Sonderfall „Fluorwasserstoffsäure“ (Flusssäure/HF-Säure)

  • Flusssäure = hochgradig giftig (Verwendung beim Ätzen von Glas und Metall sowie zur Herstellung von Kühlmitteln, Herbiziden, Arzneimitteln, hochoktanigem Benzin, Aluminium, Kunststoffen, elektrischen Komponenten und Leuchtstoffröhren)
  • Bindung von Fluoridionen mit Calcium führt zu schwerer Hypokalzämie (sowie Hypomagnesiämie, metabolischer Azidose und Hyperkaliämie)
  • Neutralisierung mit 10 % Kalziumglukonat als Gel mit Ziel-pH der Haut von 5 – 8 (Gel anfangs alle 30 min auftragen und einmassieren, anschließend alle 4 h auftragen)

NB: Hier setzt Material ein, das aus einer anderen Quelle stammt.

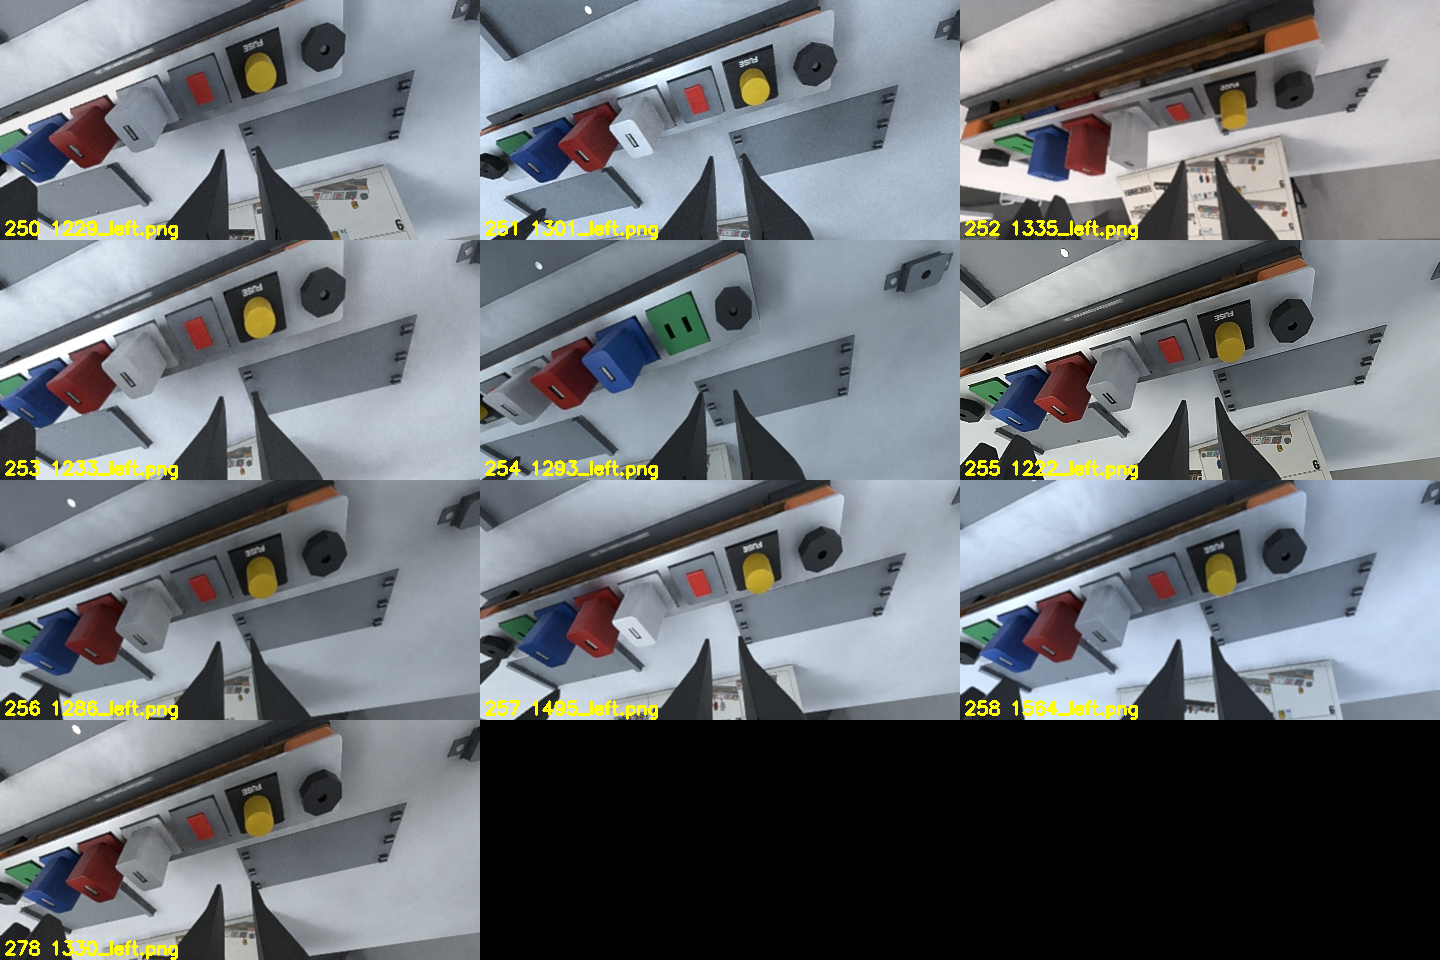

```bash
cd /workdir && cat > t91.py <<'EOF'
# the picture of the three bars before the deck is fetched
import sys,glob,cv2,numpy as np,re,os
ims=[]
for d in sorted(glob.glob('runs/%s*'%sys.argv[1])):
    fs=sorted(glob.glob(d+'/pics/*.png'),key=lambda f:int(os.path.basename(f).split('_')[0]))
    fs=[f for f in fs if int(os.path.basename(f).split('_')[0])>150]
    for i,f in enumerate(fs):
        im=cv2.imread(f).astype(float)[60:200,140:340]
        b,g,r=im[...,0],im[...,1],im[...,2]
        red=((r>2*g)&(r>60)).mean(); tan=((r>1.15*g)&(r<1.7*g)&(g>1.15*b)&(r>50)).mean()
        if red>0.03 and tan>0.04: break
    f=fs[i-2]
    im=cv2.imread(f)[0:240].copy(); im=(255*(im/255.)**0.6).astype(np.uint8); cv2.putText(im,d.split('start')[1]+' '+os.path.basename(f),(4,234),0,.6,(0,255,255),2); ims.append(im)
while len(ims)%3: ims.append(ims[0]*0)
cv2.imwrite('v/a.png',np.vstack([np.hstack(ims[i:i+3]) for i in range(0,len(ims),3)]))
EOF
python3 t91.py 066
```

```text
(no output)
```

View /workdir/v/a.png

  • Hochrosiko-Patient*innen
    • alle Verbrennungen mit HF-Säurekonzentration >50 %
    • Exposition von ≥ 5 % VKOF mit beliebiger HF-Säurekonzentration
    • Einatmen oder Verschlucken von HF-Säure
  • Therapie
    • Elektrolyt überprüfen und ggf. ausgleichen

Sonderfall „Cyanid-Vergiftung“ (Blausäure/CN)

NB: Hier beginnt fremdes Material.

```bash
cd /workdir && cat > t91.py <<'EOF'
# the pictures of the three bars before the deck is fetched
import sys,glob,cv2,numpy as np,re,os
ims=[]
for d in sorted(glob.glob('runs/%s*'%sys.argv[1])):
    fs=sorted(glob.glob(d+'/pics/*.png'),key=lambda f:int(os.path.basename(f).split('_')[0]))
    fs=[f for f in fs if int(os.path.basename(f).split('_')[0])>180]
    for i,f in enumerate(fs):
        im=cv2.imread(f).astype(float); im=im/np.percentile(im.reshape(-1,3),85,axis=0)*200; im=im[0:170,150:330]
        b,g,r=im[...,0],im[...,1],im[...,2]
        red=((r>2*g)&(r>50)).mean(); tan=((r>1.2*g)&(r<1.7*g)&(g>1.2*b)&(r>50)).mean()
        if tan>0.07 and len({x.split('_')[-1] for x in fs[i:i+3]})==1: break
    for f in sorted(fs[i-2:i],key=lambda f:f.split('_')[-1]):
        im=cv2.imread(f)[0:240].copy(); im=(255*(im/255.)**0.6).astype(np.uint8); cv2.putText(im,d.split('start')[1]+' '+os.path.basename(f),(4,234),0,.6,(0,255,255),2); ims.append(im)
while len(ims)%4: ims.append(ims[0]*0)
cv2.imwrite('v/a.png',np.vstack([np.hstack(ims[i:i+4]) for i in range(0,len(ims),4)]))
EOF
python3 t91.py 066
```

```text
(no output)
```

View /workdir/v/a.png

  • CN entsteht bei unvollständigen Verbrennung von stickstoffhaltigen Materialien wie Kunststoff, Vinyl, Wolle oder Seide mit Temperaturen > 315 °C in Form giftiger Rauchgase
  • CN-Vergiftung führt zu zellulärer Hypoxie
  • V.a. auf Cyanid-Vergiftung bei
    • Anzeichen neurologischer Beeinträchtigungen wie Vigilanzminderung, Bewusstlosigkeit oder Krämpfe
    • Ruß im Mund oder rußiges Sputum beim Husten
    • BGA mit metabolischer Azidose (erhöhtes Laktat)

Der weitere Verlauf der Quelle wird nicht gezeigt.